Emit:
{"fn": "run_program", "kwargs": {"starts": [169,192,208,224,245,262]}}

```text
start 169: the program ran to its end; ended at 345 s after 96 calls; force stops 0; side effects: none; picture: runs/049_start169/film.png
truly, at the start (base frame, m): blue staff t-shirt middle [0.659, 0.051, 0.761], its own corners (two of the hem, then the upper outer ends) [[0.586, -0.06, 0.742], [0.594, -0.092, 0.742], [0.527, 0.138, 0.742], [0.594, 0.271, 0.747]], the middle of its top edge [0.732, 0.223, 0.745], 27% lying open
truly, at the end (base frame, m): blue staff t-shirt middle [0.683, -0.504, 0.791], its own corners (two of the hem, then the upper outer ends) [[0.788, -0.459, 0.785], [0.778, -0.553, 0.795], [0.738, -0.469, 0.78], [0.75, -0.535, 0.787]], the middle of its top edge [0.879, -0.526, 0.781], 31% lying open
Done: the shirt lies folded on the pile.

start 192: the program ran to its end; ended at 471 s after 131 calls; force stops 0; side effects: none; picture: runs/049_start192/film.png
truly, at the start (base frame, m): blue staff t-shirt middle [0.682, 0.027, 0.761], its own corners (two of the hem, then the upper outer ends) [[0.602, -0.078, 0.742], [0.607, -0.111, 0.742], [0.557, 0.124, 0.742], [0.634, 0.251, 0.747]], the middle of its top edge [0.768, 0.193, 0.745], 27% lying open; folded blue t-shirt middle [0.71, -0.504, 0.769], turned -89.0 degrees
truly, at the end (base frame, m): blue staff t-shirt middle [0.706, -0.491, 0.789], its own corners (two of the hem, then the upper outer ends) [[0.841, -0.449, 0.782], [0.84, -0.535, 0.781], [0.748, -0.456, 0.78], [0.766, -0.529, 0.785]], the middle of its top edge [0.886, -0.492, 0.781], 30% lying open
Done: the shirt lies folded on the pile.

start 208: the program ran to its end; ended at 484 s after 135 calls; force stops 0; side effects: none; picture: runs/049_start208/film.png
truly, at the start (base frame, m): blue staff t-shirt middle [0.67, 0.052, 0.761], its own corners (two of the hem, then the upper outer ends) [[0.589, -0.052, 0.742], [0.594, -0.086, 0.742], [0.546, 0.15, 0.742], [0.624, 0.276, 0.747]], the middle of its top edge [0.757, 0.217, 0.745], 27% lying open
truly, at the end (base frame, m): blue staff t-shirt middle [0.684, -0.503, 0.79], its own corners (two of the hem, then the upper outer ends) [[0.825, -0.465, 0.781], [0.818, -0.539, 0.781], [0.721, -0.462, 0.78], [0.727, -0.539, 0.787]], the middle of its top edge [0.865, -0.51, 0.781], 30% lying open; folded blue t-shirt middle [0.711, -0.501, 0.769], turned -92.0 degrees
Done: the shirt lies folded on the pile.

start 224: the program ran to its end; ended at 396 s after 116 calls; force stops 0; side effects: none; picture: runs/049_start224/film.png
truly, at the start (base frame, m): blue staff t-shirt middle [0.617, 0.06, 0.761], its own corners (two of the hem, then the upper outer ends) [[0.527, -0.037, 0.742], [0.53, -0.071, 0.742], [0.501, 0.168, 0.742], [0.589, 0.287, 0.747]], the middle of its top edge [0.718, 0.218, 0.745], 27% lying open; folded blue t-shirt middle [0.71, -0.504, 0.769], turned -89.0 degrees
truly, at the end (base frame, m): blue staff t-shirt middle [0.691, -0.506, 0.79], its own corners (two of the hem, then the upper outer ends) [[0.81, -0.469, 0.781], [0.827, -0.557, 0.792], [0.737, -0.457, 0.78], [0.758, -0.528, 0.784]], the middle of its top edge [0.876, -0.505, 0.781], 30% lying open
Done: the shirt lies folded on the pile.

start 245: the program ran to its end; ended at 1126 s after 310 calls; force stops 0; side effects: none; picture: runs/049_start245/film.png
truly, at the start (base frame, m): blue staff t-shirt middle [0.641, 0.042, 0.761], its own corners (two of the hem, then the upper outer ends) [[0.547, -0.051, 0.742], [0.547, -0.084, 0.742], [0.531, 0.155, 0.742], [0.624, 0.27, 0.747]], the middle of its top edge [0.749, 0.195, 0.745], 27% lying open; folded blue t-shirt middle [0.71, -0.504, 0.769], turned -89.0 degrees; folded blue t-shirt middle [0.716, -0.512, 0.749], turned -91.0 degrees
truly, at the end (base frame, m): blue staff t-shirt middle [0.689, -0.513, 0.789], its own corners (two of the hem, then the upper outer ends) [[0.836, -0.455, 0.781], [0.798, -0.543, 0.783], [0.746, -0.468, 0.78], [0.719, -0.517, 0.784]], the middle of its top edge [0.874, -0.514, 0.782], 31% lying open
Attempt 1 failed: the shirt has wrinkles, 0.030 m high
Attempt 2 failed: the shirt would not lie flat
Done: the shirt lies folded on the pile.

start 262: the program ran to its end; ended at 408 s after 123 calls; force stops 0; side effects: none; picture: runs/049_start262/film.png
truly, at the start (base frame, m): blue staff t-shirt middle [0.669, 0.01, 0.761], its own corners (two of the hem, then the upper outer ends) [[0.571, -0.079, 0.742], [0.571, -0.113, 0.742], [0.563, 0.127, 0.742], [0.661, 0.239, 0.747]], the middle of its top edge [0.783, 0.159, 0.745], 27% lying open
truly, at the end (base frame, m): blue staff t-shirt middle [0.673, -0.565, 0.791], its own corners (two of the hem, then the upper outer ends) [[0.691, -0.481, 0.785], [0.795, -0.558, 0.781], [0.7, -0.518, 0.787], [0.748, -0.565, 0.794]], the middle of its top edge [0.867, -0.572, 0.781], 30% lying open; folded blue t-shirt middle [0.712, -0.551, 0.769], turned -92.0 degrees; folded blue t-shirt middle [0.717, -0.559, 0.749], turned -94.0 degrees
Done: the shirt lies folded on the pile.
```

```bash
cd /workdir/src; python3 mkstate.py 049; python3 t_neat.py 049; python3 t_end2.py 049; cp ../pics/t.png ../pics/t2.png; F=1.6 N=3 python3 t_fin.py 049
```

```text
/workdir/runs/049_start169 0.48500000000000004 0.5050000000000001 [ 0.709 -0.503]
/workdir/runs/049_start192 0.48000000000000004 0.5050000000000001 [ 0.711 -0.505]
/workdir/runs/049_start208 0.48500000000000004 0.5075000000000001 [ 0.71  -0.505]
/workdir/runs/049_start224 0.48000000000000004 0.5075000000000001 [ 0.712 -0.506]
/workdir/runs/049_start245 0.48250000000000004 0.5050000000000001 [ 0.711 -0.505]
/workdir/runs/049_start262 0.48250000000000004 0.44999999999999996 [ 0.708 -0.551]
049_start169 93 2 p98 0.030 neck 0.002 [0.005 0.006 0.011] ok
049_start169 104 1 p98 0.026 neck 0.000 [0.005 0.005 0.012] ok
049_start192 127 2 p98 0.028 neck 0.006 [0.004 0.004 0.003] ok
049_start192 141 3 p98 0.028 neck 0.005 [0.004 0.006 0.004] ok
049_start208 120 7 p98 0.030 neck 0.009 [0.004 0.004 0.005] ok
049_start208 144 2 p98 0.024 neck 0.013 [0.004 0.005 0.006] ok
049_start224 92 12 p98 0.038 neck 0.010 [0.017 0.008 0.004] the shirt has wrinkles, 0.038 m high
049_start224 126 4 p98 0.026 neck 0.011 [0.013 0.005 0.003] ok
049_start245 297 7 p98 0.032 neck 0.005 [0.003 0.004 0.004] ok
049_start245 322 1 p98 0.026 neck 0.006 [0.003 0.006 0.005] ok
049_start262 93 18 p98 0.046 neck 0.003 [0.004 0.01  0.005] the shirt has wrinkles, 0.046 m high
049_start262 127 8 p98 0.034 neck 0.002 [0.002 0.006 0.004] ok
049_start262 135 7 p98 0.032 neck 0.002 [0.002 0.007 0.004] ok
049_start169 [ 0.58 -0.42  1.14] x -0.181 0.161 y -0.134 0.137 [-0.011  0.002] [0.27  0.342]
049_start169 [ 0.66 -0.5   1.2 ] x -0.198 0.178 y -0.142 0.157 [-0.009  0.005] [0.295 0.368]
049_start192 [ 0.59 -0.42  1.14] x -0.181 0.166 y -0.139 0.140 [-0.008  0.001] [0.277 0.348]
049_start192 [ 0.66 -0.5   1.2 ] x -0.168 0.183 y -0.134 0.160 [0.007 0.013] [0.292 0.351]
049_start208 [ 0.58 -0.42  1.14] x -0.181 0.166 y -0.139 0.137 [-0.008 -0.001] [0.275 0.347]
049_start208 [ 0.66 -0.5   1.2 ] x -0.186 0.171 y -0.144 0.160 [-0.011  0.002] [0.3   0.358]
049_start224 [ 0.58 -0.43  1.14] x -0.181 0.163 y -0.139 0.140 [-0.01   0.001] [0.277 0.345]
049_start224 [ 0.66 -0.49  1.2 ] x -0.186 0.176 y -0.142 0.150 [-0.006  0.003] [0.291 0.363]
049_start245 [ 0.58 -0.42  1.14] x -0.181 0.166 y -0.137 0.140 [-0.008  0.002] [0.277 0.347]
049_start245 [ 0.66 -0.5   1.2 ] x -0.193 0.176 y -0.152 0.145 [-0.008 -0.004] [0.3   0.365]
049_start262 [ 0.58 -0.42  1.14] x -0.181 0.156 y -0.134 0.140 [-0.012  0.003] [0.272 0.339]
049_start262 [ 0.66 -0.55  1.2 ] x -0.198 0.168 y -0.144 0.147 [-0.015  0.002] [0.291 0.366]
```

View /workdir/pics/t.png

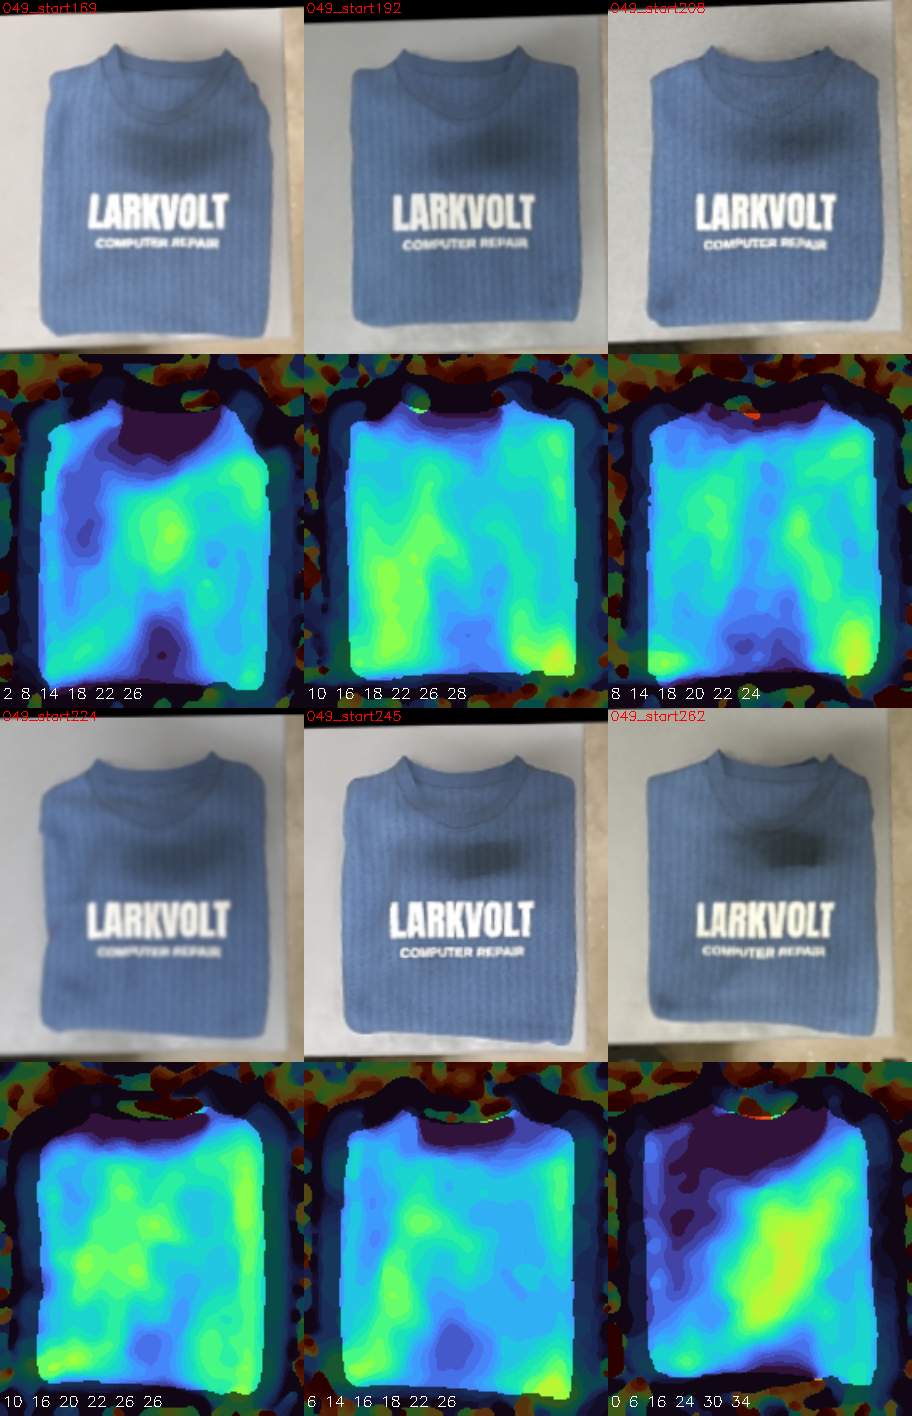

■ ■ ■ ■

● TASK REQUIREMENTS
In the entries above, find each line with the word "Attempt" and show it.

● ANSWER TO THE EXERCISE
Attempt 1 failed: the shirt has wrinkles, 0.030 m high
Attempt 2 failed: the shirt would not lie flat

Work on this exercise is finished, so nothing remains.